Member of the Missouri Senate from the 22nd district
- In office January 7, 2015 – January 4, 2023
- Succeeded by: Mary Elizabeth Coleman

Member of the Missouri House of Representatives from the 112th district
- In office January 5, 2011 – January 7, 2015

Personal details
- Born: December 24, 1962 (age 63) Jefferson County, Missouri
- Party: Republican
- Spouse: Terri
- Children: 3

= Paul Wieland =

American politician

Paul Joseph Wieland (born December 24, 1962) is an American businessman and politician from the state of Missouri. A member of the Republican Party, Wieland represented the 22nd District in the Missouri State Senate starting on January 7, 2015. He left office on January 4, 2023, due to term limits.

==Early life ==
Wieland was raised in Jefferson County, Missouri. He graduated from St. Pius X High School in Crystal City, Missouri. Wieland worked in his family's auto parts business, and then opened his own small businesses.

==Political career==

During the Jefferson County, Missouri, General Municipal Election, Paul Wieland was a contender, and was elected to join the Jefferson County Health Center Board of Trustees April 3, 2007.

===Missouri House of Representatives===

On November 2, 2010, Paul Wieland was elected during the Jefferson County, Missouri, general election for state representative for District 102. Wieland won as a Republican, defeating the Democratic candidate Jeff Roorda, as well as the Constitution Party candidate Richard Blowers.

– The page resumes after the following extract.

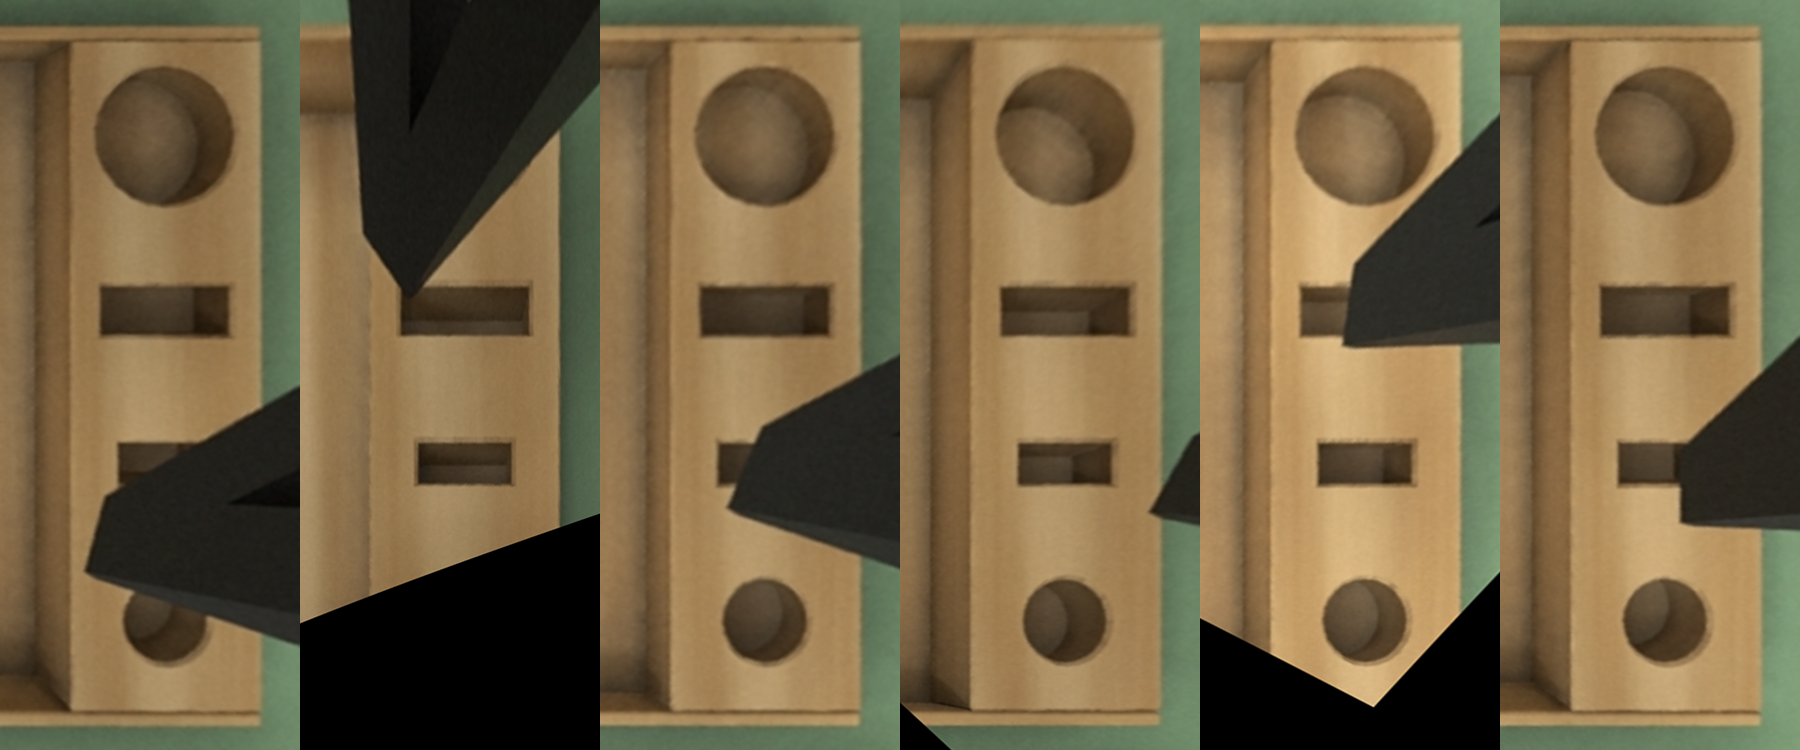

On November 6, 2012, Paul Wieland was elected during the Jefferson County, Missouri, general election running for state representative of District 112. Wieland, won as a Republican, defeating Democratic candidate Daniel E. James.

===Missouri Senate===

On November 4, 2014, Paul Wieland was elected during the Jefferson County, Missouri, general election running for state senator for the twenty-second district. Wieland, won as a Republican, defeating Democratic candidate Jeff Roorda.

===Opposition to contraception===
In August 2013, Wieland and his wife filed a lawsuit against the United States Department of Health and Human Services, the Department of the Treasury, and the Department of Labor, saying that in applying for health insurance as a government employee, he was not given the chance to opt out of coverage for contraceptives and abortifacients because of a provision in the Affordable Care Act. He lost the case in District Court in October 2013, but appealed the decision to the United States Court of Appeals for the Eighth Circuit based on the Burwell v. Hobby Lobby decision by the United States Supreme Court. and in July 2016 won their appeal on the basis of the Religious Freedom Restoration Act.

In 2021, Wieland proposed legislation that would prohibit Medicaid coverage for certain forms of contraception which, in his view, would destroy fetal life.

==Personal life==
Wieland and his wife, Terri, live in Imperial, Missouri, and have three daughters. Paul and Terri own the Wieland Insurance Group. He is a devout Catholic.